The Conference was attended by our member Per GAHRTON. You can find here below his article published on the June 2019 FMA Bulletin.

A DISCUSSION ON MIGRATION IN RABAT
Mission report

Morocco is unquestionably a country of strategic significance to the EU in many respects. That is particularly true with regard to migration, which was one reason why the Université Internationale in Rabat wished to have an EU speaker at its conference on ‘International Migration and Human Rights in the Mediterranean’ on 14 February. As the person chosen under the FMA’s Campus programme to take on this role, I tried to outline the EU’s current policies on migration and human rights. Coming from Sweden, it was also natural for me to mention the crisis in 2015, when Sweden accepted 170 000 asylumseekers, as against the normal figure of 30,000 – 40,000, while other EU countries  closed their borders, built walls and in addition torpedoed the European Commission’s proposal for an equitable distribution of refugees. I observed that cooperation between EU and MENA (Middle Eastern and North African) countries was important in order to deal with migration in a humanitarian manner and in accordance with international law. At the same time, I was aware that cooperation between the EU and Morocco is by no means uncomplicated. On 12 February, while I was in Morocco, the European Parliament approved by 415 votes to 189, with 49 abstentions, a fisheries agreement with Morocco which was also intended to apply to fisheries off Western Sahara, even though the Court of Justice of the EU had ruled that an EU agreement with Morocco must not apply to Western Sahara. The decision was welcomed wholeheartedly in the Moroccan media and I was asked whether it should not be interpreted as a de facto recognition that Western Sahara belonged to Morocco. But on the European Commission’s website (12 February) it was stated that the agreement did not constitute a recognition of Moroccan sovereignty over the territory of Western Sahara. On the other hand, it was stressed that Morocco was obliged to report to the EU that the agreement, under which the EU was to pay Morocco EUR 160 million over four years, was benefitting Western Sahara economically.

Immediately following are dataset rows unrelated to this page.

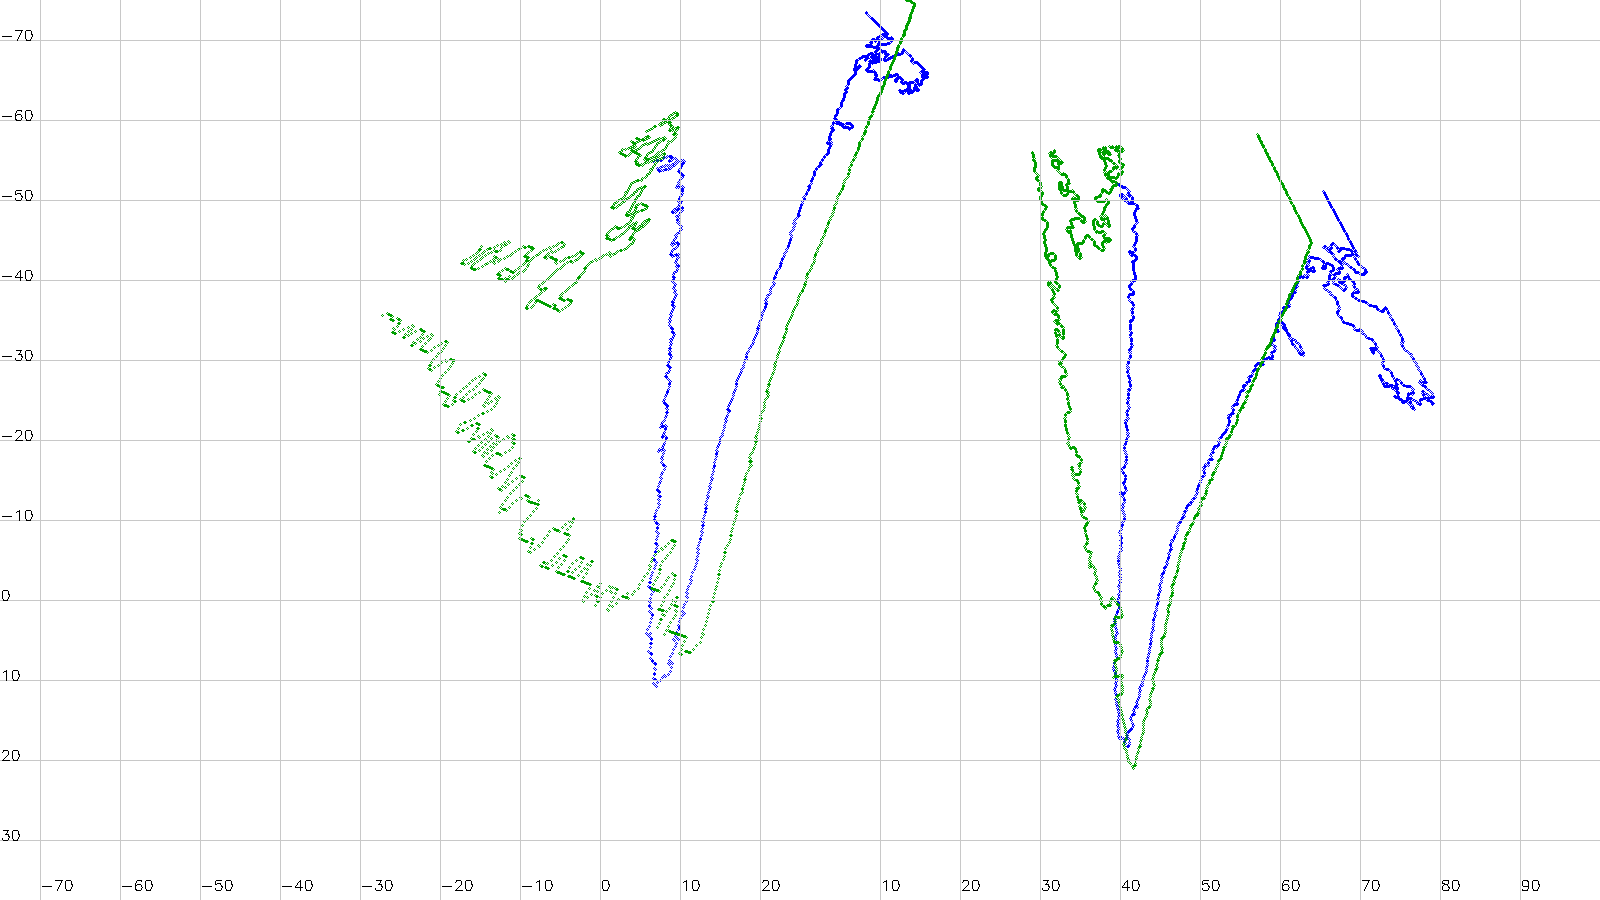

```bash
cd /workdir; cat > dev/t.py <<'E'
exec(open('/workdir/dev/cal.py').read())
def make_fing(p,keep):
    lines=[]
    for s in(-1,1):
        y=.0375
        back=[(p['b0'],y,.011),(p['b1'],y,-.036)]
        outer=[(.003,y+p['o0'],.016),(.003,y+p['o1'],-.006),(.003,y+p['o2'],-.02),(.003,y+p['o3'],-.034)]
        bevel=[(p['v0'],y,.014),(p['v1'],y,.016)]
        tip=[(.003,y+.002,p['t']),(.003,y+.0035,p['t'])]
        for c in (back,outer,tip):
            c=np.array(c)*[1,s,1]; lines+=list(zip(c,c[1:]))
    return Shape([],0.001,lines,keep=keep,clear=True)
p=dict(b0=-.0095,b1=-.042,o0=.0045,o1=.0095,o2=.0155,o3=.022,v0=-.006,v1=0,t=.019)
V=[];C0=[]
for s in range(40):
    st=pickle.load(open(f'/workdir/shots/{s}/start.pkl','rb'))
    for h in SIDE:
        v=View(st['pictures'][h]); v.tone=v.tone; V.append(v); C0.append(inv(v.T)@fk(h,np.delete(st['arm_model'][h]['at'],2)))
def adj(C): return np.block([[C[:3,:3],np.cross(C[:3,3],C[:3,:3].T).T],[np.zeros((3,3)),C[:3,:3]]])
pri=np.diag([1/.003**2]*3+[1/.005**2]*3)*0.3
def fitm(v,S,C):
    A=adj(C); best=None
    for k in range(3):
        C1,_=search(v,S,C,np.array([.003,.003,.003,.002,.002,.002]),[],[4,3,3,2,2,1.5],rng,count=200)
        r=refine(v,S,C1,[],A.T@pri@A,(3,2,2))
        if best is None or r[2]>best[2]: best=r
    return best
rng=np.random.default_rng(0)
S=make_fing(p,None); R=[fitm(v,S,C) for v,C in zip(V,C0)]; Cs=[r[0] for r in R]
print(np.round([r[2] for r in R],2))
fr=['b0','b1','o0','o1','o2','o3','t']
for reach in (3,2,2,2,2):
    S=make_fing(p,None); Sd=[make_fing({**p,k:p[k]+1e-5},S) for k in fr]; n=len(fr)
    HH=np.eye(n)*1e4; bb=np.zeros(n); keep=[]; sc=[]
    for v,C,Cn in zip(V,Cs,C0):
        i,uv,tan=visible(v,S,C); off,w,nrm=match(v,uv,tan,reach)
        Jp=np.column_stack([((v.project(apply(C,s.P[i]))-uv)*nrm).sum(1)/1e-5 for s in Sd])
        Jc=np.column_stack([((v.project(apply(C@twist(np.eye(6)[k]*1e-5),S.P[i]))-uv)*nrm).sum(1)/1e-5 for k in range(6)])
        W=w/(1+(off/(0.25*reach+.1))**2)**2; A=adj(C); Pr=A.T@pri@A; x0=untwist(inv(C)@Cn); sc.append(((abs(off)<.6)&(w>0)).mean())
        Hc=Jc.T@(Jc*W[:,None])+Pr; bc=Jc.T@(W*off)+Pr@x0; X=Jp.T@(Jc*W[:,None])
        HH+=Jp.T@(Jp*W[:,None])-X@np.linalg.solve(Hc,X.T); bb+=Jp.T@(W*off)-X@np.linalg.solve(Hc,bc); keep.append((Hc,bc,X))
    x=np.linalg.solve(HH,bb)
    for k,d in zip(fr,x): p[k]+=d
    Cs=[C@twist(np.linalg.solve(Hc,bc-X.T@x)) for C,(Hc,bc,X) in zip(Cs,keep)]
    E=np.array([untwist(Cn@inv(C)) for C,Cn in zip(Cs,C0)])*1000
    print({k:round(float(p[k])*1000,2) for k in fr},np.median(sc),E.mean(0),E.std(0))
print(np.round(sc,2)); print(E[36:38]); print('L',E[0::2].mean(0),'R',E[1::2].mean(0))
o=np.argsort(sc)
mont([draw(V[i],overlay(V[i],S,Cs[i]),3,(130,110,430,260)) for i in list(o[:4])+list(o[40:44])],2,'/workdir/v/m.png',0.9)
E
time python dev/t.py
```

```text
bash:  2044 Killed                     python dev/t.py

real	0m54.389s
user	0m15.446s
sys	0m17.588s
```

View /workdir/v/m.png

With regard to Sweden, Al-Adath Al-Maghribiya stated that Sweden had supported the Polisario Front previously, but had backtracked, and representatives of Sweden’s Foreign Ministry now absolutely denied that there was any plan to recognise the Sahrawi Republic.

So what is the true state of affairs? Is not the whole EU in the process of backtracking from its united position on the UN’s demand for a referendum on the status of Western Sahara? Where Sweden is concerned, many people suspect that a deal has been done: two Swedish governments, one conservative and the other red-green, have disregarded the Swedish Parliament’s decision of 2012 to recognise the Sahrawi Republic, while Morocco has entered into cooperation with Sweden to take back the hundreds of Moroccan street children who suddenly turned up in Stockholm a year or two ago.

And when, despite the clear ruling delivered by the Court of Justice to the effect that no agreement between the EU and Morocco should apply to Western Sahara, the European Parliament nonetheless approved a fisheries agreement that covered that territory, did not that constitute a first step towards a retreat from the UN position? It is to be hoped that the talks recently initiated under the auspices of the UN will result in a peaceful solution. Perhaps not a sovereign Western Saharan state. But at least a separate, autonomous region, maybe like Scotland. And in some kind of union with Morocco. First, however, the referendum which was decided upon and which was supposed to have been held nearly 30 years ago, must be carried out.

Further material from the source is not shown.